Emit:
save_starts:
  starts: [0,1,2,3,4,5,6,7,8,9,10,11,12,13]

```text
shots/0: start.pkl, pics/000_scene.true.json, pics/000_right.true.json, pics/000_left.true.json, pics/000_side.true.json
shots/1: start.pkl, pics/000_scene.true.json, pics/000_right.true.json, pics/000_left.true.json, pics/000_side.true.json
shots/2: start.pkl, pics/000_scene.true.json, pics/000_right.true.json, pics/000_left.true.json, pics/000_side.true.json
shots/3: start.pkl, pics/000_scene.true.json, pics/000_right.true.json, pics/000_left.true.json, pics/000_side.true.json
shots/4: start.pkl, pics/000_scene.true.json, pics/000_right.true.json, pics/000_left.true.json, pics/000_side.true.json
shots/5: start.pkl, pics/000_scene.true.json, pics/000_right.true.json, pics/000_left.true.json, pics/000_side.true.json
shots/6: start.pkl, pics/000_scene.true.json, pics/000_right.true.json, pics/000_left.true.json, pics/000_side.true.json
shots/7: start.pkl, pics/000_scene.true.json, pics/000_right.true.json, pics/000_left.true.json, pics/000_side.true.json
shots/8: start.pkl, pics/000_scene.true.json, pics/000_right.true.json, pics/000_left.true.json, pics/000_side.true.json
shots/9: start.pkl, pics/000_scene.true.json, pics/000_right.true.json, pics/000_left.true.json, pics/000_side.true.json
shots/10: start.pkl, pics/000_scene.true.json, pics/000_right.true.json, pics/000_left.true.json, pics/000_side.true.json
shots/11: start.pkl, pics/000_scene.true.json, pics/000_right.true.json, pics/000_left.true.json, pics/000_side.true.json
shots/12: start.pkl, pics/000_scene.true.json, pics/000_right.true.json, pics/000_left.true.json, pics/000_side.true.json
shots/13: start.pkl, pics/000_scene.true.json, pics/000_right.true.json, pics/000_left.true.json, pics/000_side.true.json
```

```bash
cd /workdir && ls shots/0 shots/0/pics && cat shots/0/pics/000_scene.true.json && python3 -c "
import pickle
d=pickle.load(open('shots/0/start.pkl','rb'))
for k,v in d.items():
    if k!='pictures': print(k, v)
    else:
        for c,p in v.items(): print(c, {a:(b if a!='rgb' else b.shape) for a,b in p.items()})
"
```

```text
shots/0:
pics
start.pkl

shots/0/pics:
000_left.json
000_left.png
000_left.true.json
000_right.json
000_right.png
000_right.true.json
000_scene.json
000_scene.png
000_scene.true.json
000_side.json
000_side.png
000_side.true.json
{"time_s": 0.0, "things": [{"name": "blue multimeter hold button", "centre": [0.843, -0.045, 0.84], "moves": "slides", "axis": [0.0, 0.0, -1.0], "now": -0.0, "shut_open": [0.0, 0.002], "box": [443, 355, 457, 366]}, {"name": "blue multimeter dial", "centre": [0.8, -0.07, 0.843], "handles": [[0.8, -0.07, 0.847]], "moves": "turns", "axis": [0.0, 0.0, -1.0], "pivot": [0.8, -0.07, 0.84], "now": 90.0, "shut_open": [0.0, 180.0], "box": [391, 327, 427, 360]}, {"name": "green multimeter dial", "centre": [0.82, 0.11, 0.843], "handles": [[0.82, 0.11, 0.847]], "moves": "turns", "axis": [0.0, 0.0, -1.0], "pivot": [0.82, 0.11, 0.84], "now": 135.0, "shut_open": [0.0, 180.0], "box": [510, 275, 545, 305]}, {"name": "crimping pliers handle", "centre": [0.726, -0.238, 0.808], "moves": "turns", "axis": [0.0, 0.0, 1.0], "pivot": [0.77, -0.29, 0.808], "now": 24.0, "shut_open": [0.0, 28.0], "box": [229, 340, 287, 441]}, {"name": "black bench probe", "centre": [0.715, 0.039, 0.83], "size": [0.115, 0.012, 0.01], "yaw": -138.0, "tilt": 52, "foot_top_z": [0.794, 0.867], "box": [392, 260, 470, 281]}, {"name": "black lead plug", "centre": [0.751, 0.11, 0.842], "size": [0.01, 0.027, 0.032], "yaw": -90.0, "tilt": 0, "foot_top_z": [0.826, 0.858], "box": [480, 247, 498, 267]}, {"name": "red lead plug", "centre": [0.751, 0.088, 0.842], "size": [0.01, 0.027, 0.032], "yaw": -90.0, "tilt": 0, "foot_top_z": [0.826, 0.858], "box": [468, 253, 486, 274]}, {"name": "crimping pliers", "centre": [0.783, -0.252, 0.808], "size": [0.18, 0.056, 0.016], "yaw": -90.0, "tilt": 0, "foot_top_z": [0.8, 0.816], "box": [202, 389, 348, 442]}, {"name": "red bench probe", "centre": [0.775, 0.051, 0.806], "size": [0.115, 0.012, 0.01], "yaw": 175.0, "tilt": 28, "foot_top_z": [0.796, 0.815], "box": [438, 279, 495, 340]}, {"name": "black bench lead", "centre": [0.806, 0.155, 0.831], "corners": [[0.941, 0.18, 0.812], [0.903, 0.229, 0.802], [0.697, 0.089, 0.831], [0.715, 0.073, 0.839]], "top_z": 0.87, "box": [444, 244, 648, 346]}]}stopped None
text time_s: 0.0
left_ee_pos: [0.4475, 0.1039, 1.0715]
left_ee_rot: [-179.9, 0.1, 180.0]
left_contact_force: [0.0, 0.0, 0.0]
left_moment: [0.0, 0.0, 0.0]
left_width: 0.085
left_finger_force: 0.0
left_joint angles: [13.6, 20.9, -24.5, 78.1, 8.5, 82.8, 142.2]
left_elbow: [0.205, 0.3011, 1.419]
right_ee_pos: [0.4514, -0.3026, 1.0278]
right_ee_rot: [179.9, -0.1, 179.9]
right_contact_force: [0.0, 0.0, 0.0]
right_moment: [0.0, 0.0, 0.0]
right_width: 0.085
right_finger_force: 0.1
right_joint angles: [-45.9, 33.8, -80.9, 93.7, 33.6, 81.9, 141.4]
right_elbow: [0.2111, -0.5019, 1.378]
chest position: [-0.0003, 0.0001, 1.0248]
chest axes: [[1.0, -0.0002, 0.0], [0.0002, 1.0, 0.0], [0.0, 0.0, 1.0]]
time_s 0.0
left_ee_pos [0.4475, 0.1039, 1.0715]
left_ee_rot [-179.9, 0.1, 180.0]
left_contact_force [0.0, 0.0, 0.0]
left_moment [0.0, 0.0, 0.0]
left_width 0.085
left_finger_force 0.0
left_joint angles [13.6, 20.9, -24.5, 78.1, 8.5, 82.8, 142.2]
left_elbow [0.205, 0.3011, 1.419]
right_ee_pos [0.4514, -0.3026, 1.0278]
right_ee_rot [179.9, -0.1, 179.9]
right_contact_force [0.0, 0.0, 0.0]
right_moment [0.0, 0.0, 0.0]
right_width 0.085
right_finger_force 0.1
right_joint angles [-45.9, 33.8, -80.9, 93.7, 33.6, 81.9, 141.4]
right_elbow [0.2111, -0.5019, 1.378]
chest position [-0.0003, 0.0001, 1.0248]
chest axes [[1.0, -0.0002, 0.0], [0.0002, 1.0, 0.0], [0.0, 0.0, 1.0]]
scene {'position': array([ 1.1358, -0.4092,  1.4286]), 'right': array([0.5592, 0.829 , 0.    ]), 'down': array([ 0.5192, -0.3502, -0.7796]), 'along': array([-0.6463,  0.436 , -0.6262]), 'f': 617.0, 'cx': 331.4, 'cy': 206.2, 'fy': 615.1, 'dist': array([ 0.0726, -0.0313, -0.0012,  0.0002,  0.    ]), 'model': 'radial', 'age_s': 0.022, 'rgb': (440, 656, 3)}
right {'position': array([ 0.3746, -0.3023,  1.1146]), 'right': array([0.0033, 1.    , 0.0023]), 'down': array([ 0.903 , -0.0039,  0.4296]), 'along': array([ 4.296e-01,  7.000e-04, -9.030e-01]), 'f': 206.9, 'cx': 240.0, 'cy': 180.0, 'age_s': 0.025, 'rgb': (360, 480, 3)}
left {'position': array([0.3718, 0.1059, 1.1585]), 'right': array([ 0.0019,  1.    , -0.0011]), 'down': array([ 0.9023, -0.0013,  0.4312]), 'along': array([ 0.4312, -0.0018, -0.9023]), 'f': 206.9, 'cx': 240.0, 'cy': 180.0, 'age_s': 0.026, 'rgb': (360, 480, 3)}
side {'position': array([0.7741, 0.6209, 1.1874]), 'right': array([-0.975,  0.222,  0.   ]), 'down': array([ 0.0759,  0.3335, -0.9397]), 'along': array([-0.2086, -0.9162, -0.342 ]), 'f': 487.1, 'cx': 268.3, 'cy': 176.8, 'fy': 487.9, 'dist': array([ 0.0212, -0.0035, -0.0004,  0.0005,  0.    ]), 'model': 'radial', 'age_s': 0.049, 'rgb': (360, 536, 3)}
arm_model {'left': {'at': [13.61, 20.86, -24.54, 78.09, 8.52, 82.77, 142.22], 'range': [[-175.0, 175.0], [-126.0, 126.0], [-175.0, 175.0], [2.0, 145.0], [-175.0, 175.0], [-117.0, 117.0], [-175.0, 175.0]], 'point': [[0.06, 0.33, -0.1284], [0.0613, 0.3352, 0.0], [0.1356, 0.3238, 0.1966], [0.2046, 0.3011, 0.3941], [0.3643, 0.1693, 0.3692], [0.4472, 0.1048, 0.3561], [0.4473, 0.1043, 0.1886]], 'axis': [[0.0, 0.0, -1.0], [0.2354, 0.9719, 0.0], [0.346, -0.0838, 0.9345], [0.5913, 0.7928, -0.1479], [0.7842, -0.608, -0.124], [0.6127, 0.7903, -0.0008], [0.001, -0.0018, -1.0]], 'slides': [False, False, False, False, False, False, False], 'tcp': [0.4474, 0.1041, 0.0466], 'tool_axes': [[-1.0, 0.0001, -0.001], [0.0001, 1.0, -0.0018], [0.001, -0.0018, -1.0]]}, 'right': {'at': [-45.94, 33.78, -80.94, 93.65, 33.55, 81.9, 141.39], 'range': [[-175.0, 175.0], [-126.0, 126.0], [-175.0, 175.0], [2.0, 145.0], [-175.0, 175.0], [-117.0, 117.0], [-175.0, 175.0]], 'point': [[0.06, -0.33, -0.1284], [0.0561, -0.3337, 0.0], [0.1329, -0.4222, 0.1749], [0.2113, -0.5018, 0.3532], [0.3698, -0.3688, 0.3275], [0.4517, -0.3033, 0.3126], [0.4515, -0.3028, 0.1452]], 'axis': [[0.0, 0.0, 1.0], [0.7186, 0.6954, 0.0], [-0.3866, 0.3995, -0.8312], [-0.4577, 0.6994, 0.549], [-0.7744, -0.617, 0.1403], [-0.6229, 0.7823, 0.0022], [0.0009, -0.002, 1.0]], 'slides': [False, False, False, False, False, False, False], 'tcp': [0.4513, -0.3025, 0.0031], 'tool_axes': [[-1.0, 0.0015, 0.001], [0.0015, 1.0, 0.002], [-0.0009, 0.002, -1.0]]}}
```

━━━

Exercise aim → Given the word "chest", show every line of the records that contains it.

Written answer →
chest position: [-0.0003, 0.0001, 1.0248]
chest axes: [[1.0, -0.0002, 0.0], [0.0002, 1.0, 0.0], [0.0, 0.0, 1.0]]
chest position [-0.0003, 0.0001, 1.0248]
chest axes [[1.0, -0.0002, 0.0], [0.0002, 1.0, 0.0], [0.0, 0.0, 1.0]]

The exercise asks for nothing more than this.